Tuesday, 27 March 2012

On your marks! Get set!


(Free House Event- Sunday 25 March)
Doug Sandle writes:
When I was a teenager I had pictures from an illustrated sports magazine on my bedroom wall alongside pictures of work by the likes of Paul Klee, Mondrian, Picasso and Magritte. While sport and the arts are often seen to occupy different and oppositional realms, as  portrayed in the popular stereotypes of the super fit  sports ‘jock and the arty ‘aesthete’, for me the arts and sport are twin passions. As an adolescent I wrote poetry and also ran cross country, played rugby and was a middle distance runner.  

So as a 'Beck Arts' contribution to the Headingley LifFest, following on from our 2011 Food for Thought, for this Olympic year it had to be the literature (and some songs) of sport as the subject of our presentation. As luck would have it, LitFest guest Anthony Clavane in his Sunday afternoon session talked about the often perceived divide between mind and body and the stereotypical assumptions that arts and sport necessarily inhabited different worlds. He argued that arts and sport had much in common and as an example cited author David Storey, who had been a Rugby League player for Leeds.  As I research the relationships between the arts and sport it is surprising how many artists, writers, dramatists, film makers, composers, dancers and poets have used sport not only as a subject  to be celebrated (and sometimes critiqued) but as a rich expressive and symbolic narrative of human experience. For Anthony Clavane, sport is theatre and a dramatic spectacle. For conceptual artist Martin Creed, whose piece entitled Work No. 850 in which every 30 seconds a runner ran through the galleries of Tate Britain, there is the implication that our experience of, and engagement with, art and sport may  have much in common. 

So in our sporty clothes and entering slow motioned to strains of Chariots of Fire we entered our arena (the welcoming front room of Richard Wilcocks's abode) to perform On Your Marks! Get Set!  to a full house. The performers who joined me were Sheila Chapman (who stood in generously for Lis Bertolla, who was unable to attend as advertised), Richard Wilcocks, John Milburn and Maria Sandle. The programme included poems on tennis, running, football, cricket and golf and readings of prose works on football and cricket featuring both well known and perhaps not so well known poets and authors. 

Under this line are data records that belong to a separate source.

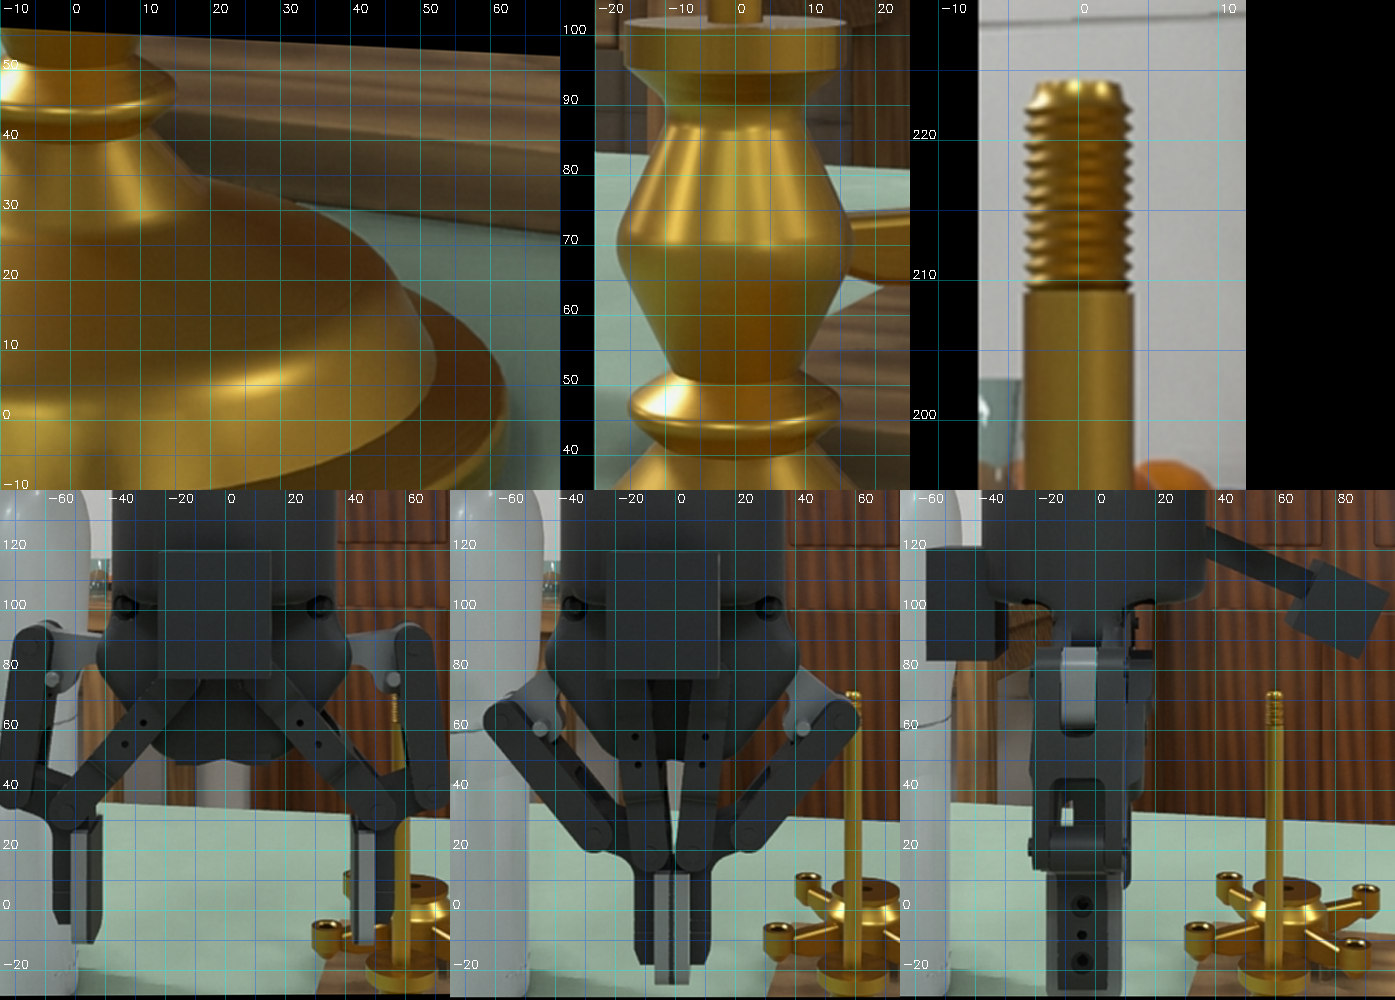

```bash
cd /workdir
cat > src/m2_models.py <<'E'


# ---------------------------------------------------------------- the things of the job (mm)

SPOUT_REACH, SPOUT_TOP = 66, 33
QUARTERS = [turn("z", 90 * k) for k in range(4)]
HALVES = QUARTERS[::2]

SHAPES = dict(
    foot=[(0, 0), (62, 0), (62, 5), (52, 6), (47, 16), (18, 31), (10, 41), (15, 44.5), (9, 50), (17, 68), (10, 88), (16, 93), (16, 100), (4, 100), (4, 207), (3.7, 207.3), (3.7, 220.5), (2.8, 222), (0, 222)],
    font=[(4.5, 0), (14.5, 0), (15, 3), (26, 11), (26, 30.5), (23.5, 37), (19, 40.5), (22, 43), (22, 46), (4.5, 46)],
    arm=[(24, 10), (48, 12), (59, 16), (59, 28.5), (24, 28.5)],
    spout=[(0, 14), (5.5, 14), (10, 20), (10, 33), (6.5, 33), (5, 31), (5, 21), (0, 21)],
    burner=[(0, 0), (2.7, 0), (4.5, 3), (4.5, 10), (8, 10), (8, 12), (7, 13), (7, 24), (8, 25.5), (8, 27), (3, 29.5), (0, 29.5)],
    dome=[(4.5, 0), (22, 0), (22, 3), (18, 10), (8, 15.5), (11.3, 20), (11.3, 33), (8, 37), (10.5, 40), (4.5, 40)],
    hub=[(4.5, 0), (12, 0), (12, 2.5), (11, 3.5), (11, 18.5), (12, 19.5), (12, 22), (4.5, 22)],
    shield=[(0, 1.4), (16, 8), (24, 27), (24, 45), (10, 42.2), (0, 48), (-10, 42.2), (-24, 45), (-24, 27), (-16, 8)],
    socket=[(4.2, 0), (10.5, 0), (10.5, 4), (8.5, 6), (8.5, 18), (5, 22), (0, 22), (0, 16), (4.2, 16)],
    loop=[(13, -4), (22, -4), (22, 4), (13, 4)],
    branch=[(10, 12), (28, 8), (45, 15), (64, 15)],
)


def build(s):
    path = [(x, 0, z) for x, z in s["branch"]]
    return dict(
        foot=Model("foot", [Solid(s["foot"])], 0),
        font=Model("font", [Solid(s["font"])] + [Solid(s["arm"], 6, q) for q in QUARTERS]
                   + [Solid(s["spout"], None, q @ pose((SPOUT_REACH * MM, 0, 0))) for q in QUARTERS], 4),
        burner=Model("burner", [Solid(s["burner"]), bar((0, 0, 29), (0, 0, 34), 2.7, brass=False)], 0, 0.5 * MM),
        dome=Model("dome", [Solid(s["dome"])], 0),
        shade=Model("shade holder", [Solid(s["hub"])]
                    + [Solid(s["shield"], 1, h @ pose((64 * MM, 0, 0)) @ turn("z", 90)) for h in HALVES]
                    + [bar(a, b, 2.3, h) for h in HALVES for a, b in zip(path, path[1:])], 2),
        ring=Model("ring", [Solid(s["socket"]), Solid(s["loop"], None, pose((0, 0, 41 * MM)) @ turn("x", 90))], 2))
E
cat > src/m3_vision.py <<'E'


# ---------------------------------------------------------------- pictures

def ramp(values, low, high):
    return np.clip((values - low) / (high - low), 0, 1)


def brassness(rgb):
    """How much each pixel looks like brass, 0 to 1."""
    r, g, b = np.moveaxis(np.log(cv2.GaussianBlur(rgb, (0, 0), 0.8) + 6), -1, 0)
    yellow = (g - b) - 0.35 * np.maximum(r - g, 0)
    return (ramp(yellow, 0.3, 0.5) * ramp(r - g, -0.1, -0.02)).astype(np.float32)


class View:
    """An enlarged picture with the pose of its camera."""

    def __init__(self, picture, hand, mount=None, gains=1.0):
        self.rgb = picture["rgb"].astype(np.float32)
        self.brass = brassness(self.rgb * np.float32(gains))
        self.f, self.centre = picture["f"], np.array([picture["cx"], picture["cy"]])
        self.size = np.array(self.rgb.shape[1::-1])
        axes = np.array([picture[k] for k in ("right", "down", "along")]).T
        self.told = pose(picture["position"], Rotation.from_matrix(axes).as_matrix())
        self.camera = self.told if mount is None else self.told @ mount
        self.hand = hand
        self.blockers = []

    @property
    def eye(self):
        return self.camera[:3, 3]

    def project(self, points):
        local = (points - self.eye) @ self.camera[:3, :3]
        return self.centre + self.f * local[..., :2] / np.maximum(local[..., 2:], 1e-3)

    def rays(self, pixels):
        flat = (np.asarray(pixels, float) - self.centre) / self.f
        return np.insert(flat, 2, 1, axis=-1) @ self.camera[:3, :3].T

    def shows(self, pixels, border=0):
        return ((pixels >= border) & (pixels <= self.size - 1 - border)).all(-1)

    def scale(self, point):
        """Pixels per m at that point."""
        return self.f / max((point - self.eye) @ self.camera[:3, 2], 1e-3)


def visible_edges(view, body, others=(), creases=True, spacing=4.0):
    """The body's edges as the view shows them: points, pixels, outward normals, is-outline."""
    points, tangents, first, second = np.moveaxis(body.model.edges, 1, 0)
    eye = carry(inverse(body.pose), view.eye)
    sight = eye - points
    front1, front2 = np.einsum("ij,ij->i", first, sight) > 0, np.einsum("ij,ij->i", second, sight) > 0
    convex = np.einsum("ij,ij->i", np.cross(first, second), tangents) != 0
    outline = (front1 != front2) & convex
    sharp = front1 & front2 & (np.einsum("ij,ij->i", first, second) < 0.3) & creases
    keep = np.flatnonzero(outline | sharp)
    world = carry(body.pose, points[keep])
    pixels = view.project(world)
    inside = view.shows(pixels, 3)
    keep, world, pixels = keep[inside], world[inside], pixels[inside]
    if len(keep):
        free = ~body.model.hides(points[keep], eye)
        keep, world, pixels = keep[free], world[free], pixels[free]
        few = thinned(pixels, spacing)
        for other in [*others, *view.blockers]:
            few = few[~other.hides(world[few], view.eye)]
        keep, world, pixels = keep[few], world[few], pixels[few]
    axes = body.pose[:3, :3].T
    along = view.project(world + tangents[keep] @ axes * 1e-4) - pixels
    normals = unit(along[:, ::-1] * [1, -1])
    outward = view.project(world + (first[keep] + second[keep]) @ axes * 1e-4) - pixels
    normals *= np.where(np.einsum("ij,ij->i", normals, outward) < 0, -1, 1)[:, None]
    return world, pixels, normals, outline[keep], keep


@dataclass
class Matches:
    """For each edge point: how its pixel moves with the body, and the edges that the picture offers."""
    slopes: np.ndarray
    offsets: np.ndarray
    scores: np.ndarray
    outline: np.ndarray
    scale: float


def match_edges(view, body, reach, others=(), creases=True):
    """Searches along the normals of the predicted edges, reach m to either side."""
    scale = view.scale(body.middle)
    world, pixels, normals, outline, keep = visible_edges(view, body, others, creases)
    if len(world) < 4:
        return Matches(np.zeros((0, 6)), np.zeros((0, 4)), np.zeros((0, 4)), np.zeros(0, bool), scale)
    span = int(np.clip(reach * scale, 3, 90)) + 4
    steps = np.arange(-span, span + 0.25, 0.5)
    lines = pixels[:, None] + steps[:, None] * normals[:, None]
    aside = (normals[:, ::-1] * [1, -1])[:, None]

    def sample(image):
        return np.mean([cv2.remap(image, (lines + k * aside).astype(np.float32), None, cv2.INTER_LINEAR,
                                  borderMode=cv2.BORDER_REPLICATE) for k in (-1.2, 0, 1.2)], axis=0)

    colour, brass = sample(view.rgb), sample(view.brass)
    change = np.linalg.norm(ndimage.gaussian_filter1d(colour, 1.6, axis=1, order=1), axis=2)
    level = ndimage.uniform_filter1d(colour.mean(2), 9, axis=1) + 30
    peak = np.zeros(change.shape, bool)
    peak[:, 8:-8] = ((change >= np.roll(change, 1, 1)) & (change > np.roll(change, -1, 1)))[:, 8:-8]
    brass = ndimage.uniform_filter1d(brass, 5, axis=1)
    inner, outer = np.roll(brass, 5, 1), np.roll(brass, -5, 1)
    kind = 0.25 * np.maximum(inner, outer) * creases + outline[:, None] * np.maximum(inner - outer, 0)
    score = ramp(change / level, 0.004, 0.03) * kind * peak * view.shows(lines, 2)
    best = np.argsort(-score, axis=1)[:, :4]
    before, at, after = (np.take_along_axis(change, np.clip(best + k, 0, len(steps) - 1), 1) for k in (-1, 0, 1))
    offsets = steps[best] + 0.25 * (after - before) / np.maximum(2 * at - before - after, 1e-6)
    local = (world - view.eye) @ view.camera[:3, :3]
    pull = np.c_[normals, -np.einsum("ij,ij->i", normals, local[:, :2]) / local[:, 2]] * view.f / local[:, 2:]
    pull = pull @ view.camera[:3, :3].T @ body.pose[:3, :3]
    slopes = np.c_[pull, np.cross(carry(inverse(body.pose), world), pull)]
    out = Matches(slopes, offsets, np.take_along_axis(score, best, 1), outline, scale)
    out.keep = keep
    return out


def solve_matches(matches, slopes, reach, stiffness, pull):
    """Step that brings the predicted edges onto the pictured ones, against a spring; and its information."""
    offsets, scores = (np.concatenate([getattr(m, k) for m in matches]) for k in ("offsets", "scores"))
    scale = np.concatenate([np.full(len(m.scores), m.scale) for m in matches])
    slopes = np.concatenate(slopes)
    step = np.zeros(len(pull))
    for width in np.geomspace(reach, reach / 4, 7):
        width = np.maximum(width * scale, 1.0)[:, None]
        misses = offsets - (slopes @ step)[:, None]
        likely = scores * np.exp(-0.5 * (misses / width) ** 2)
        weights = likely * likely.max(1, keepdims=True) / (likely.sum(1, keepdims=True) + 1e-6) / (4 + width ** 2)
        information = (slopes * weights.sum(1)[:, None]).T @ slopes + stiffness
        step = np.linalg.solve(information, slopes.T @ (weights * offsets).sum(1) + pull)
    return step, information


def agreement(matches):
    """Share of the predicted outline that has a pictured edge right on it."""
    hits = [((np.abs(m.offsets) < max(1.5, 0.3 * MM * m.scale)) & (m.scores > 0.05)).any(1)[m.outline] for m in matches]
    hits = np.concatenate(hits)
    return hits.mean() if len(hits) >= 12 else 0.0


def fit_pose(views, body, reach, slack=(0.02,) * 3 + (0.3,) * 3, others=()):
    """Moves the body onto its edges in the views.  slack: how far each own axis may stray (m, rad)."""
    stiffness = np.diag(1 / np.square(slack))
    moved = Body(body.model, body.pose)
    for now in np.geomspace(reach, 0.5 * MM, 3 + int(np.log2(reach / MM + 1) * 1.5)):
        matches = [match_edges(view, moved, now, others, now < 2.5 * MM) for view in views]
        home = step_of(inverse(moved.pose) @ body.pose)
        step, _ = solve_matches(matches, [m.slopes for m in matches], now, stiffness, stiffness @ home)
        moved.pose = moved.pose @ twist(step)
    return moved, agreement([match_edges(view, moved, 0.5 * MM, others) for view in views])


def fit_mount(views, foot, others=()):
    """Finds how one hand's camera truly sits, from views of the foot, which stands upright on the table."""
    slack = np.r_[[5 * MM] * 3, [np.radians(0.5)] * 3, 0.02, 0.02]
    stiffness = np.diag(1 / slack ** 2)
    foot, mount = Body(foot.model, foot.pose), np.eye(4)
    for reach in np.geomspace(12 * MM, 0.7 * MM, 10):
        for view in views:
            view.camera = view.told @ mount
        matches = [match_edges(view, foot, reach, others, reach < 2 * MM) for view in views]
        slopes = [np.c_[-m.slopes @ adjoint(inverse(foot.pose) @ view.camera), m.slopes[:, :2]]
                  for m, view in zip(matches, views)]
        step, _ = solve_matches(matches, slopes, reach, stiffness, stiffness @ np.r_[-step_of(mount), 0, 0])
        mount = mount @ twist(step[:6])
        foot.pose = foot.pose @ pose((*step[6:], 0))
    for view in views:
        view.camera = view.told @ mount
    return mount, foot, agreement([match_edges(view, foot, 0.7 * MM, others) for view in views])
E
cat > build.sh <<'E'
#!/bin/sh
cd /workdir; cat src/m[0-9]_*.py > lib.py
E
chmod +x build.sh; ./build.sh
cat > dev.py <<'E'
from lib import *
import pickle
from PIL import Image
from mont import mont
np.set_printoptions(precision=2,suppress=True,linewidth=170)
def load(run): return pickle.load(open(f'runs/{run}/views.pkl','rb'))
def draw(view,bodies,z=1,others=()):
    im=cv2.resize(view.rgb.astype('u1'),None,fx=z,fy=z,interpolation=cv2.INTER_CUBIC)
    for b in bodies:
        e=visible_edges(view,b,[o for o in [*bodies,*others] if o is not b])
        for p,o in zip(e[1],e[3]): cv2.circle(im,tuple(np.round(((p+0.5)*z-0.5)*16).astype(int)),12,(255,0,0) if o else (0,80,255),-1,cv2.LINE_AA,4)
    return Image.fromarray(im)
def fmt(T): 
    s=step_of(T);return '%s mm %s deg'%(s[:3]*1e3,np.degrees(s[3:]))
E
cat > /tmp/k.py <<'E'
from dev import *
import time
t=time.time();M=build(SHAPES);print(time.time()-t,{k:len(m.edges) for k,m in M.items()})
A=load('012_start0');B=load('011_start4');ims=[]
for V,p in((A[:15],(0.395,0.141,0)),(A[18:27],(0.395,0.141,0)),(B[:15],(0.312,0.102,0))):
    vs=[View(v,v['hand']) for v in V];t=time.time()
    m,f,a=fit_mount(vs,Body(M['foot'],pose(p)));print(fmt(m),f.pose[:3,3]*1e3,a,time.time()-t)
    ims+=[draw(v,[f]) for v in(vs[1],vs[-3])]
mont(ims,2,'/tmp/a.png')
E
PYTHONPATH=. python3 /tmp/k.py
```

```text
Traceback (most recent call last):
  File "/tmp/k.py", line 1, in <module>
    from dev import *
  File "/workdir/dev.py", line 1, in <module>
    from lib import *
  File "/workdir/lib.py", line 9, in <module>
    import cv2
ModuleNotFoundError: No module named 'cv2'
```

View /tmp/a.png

Richard also revealed in suitable dramatic style (in his piece The Führer's First XI) that Hitler had once had an interest in cricket and that he attempted to rewrite the rules and characteristics of the game. Following some particularly lyrical poems on cricket, John performed the poetic Roy Harper song When An Old Cricketer Leaves The Crease. Maria concluded a section on football with an example of a song that had had become ‘appropriated’ and associated with sport by singing The Fields of Athenry. This has become a feature of several sporting events and is performed by fans, notably for Celtic and Liverpool football clubs and also for Irish Rugby games. 

Some works, such as Lis Bertolla’s own poem Team Spirit (especially written for this event), reminded us that school experience of sport was not a comfortable experience for some, while nonetheless recognising its metaphorical import later in life. Other readings playfully poked fun at being too obsessed with sporting prowess and physicality or critiqued the celebrity culture of commodified sport. The performance concluded with a song and a poem about boxing, and we then moved on to indulge in the refreshments provided by Anna. It was a very enjoyable event for the last day of the main LitFest programme.